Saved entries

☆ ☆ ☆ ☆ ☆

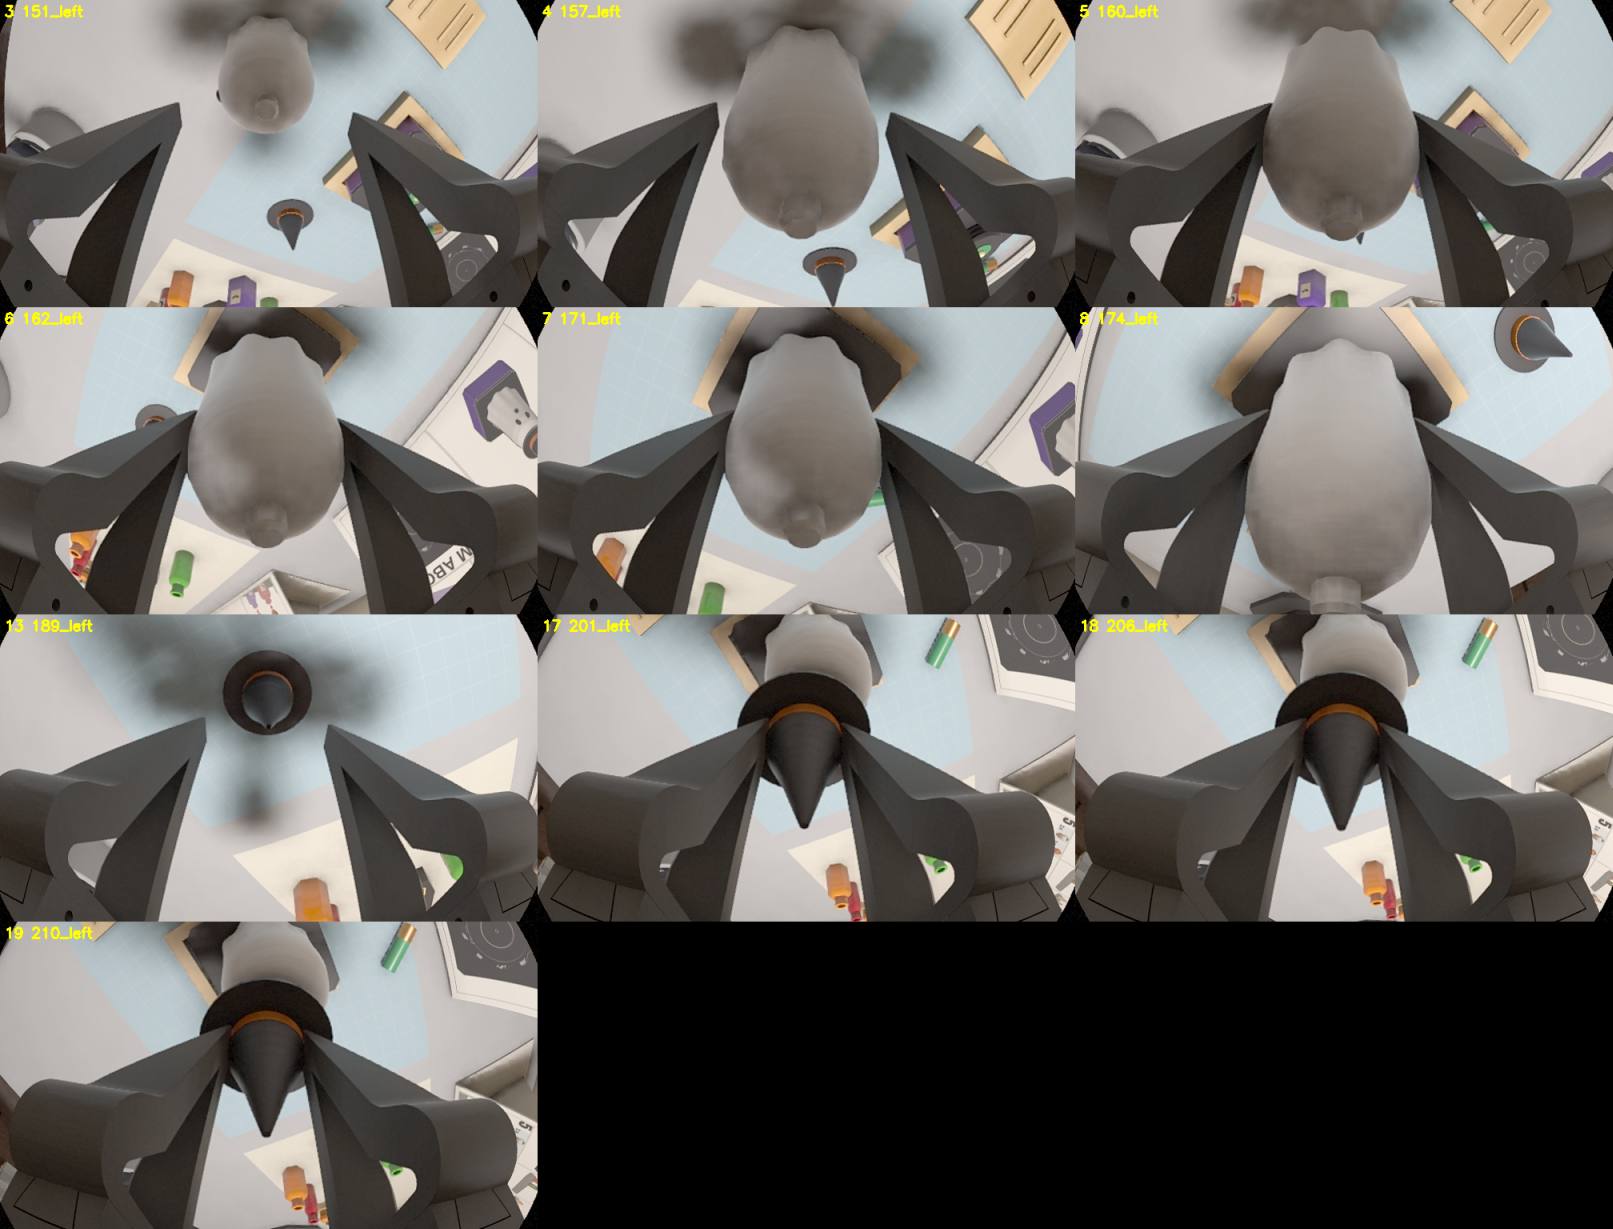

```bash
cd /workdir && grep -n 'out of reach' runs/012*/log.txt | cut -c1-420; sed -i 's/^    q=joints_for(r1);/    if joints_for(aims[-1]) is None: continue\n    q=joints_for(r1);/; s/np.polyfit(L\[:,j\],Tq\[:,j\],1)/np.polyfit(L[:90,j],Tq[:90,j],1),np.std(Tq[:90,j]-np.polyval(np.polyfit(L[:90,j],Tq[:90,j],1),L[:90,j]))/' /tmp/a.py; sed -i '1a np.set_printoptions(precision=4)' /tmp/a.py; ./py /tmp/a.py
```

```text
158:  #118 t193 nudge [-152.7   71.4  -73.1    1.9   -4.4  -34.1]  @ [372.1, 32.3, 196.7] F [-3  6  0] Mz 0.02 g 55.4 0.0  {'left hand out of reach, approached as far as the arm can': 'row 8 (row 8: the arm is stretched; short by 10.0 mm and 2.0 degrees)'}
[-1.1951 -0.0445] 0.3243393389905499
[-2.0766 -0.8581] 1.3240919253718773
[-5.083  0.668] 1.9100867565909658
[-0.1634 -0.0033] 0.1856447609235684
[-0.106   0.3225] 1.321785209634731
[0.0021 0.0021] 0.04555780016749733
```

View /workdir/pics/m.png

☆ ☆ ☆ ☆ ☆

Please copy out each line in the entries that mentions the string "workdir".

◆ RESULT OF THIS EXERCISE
cd /workdir && grep -n 'out of reach' runs/012*/log.txt | cut -c1-420; sed -i 's/^    q=joints_for(r1);/    if joints_for(aims[-1]) is None: continue\n    q=joints_for(r1);/; s/np.polyfit(L\[:,j\],Tq\[:,j\],1)/np.polyfit(L[:90,j],Tq[:90,j],1),np.std(Tq[:90,j]-np.polyval(np.polyfit(L[:90,j],Tq[:90,j],1),L[:90,j]))/' /tmp/a.py; sed -i '1a np.set_printoptions(precision=4)' /tmp/a.py; ./py /tmp/a.py
View /workdir/pics/m.png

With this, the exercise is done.